Non lo è. La distopia è sempre la risposta alla domanda: e se? Se i nazisti avessero vinto la guerra, allora… Ballard, invece, risponde alla domanda: e ora? E ora che i termometri ci mostrano questi valori folli? E ora che abbiamo a che fare con l’intelligenza artificiale? E ora, come siamo trasformati da tutto questo?

Perché Ballard non era un ecologista?
Perché amava troppo l’impatto della tecnologia sul futuro. È un caso molto interessante della relazione uomo-opera, tema di cui oggi spesso si discute. Ballard era un reazionario, le sue opere erano rivoluzionarie.

Scrivi che durante le lunghe interviste con Ballard ti ha sempre sorpreso un dettaglio: si trovava molto d’accordo con i suoi personaggi.
È un caso raro rispetto alla maggioranza degli scrittori che cercano sempre di dire: questo è il pensiero del protagonista, io sono un’altra persona. Ballard era talmente identificato con i personaggi dei suoi romanzi da rivendicare le loro posizioni, da portare avanti quel pensiero anche all’esterno dei romanzi. Quando rilasciava un’intervista partiva dal percorso compiuto, ma non ancora concluso dall’immaginazione dei suoi personaggi, e si impegnava per ampliarlo.

Tutto questo nonostante non abbia mai avuto nulla a che fare con le varie forme di autofiction.
Anzi, era evidente la sua infelicità per essere stato finalmente riconosciuto come grande autore solo dopo la pubblicazione de L’impero del sole, opera in cui prevaleva la parte biografica rispetto alla parte di immaginazione.

Immaginazione, immagini. Un’altra parola chiave a cui si ancorano i suoi testi.
Ballard ha sempre scritto per immagini. Lo interessavano le immagini ad altissimo impatto, eleganti, in alcuni casi poetiche e sognanti, di una squisita crudezza e così simili alle immagini attraverso cui ci viene narrato il mondo oggi e di cui paradossalmente finiamo più spesso per dubitare.

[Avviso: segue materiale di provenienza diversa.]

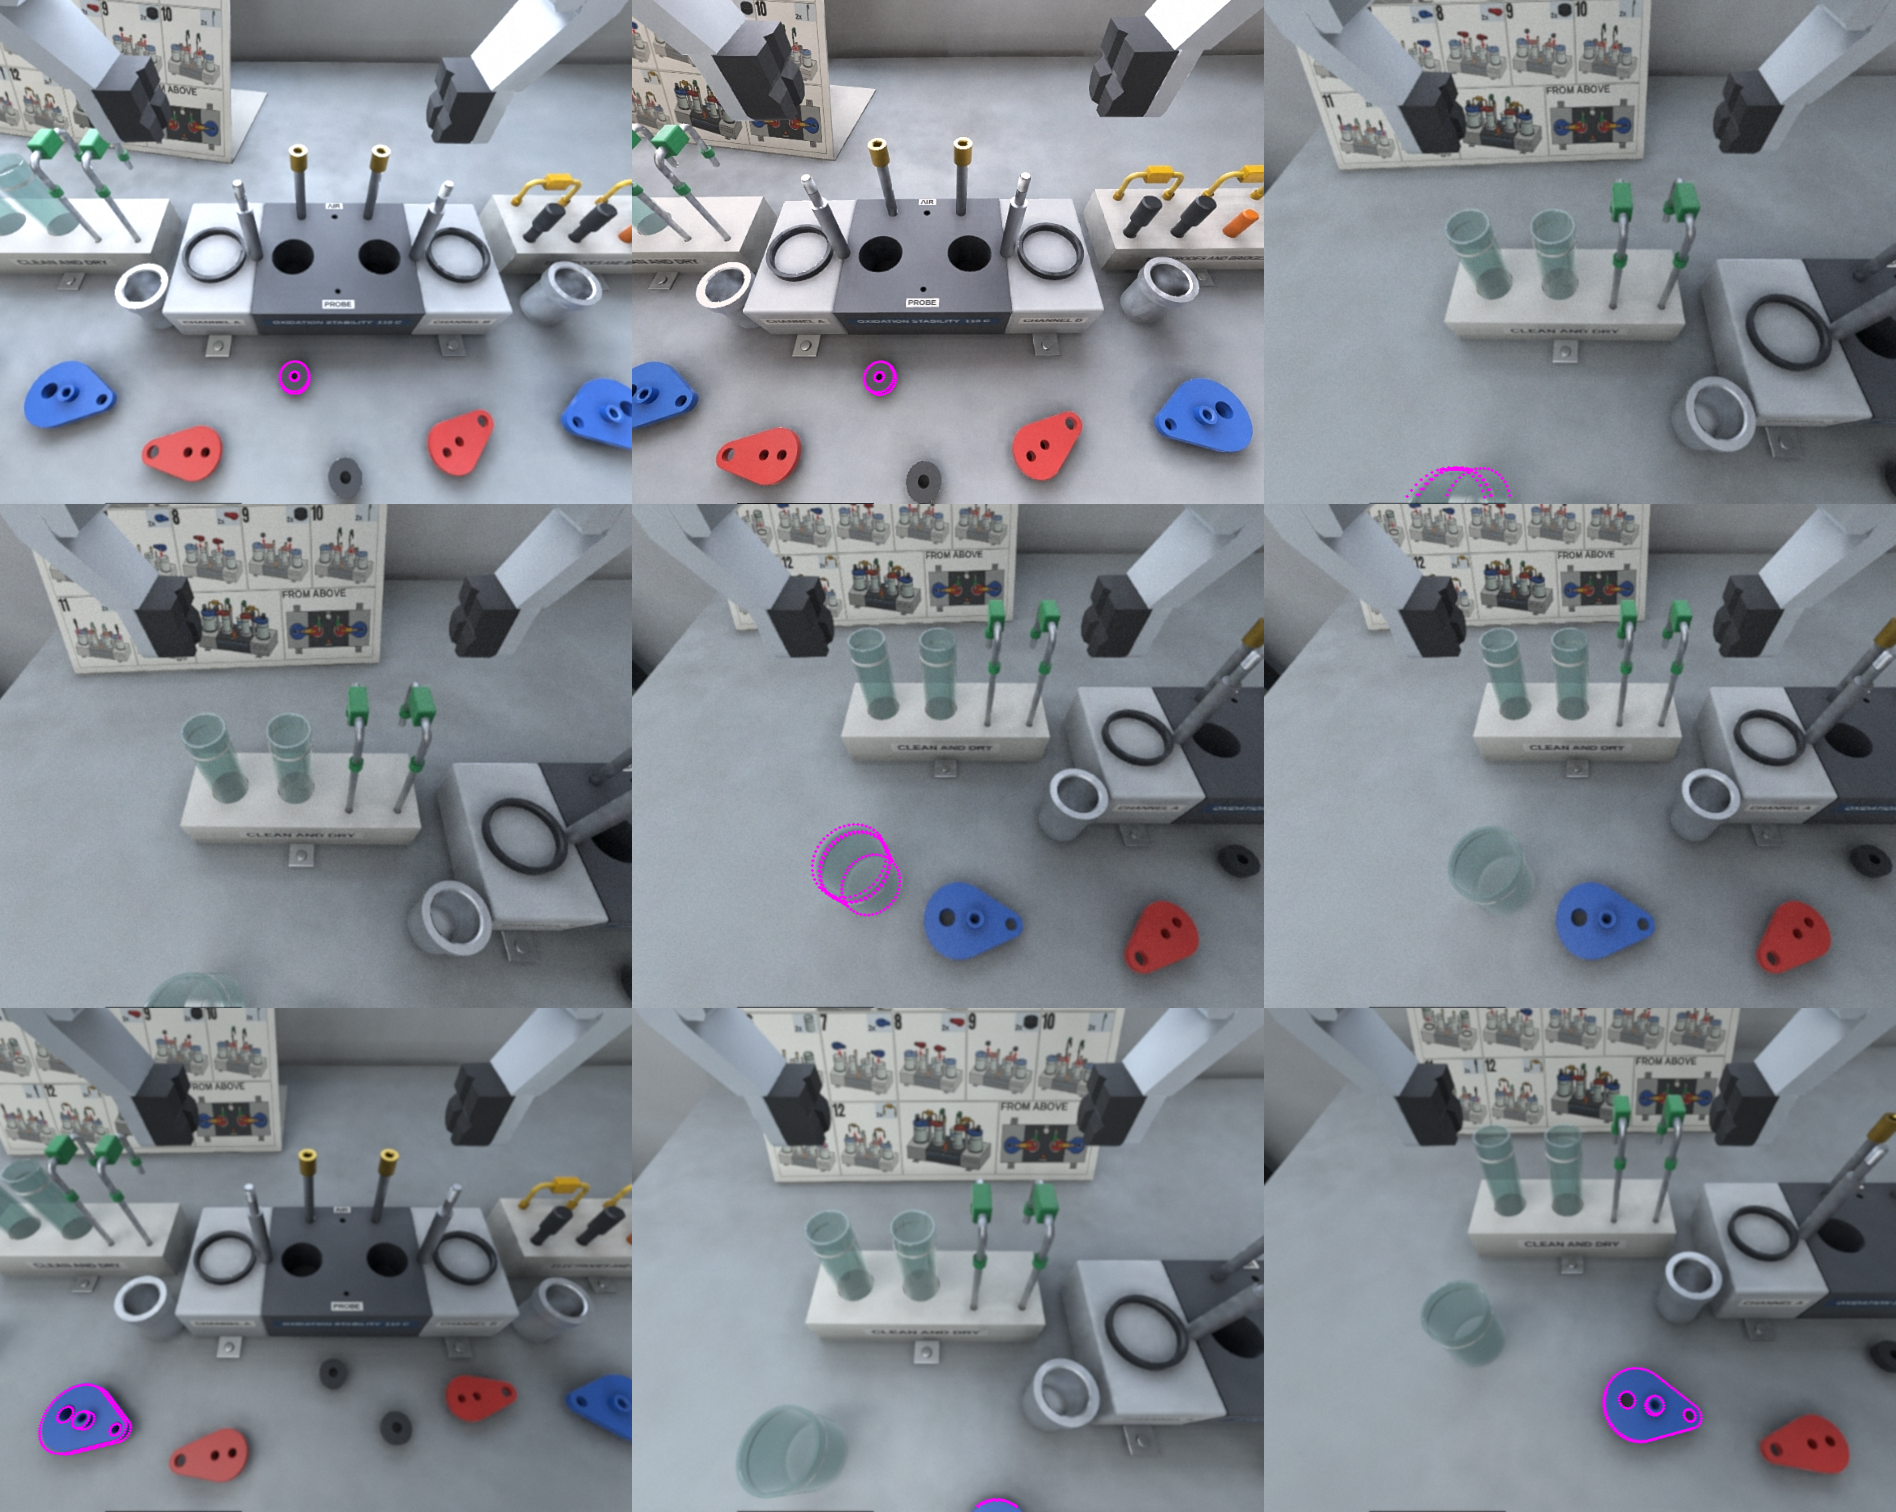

Al di là dell’elenco delle profezie che si sono avverate, la ragione che lo rende così contemporaneo?
C’è un dettaglio che me lo fa considerare un contemporaneo. Ballard era bersagliato dalle interviste, e nonostante questo non aveva mai fatto cancellare il suo numero dall’elenco telefonico. Era una persona estremamente permeabile, transigente. Era disponibile a essere disturbato. Quando la curiosità intellettuale chiamava, rispondeva. Questa è una cosa che fa di lui una persona molto contemporanea. Mi viene in mente Aaron Swartz, il programmatore che una decina di anni fa si suicidò dopo una serie di inchieste, prima di morire scrisse una bellissima lettera in cui diceva che quello che contava, alla fine, è che tutte le sue cose, tutti i dati, tutte le informazioni che aveva raccolto, potessero appartenere a tutti. Questo è il pensare contemporaneo di James Ballard, metterci la faccia, essere dentro i personaggi, essere disponibile a qualsiasi intervento pubblico. Non era preoccupato della propria proprietà intellettuale. Non ci fa piacere, ma è ovvio che oggi tutta la proprietà intellettuale sta scomparendo. Ecco, Ballard si sarebbe chiesto, senza farne un dramma: e ora, ora che è perduta per sempre, che cosa c’è oltre?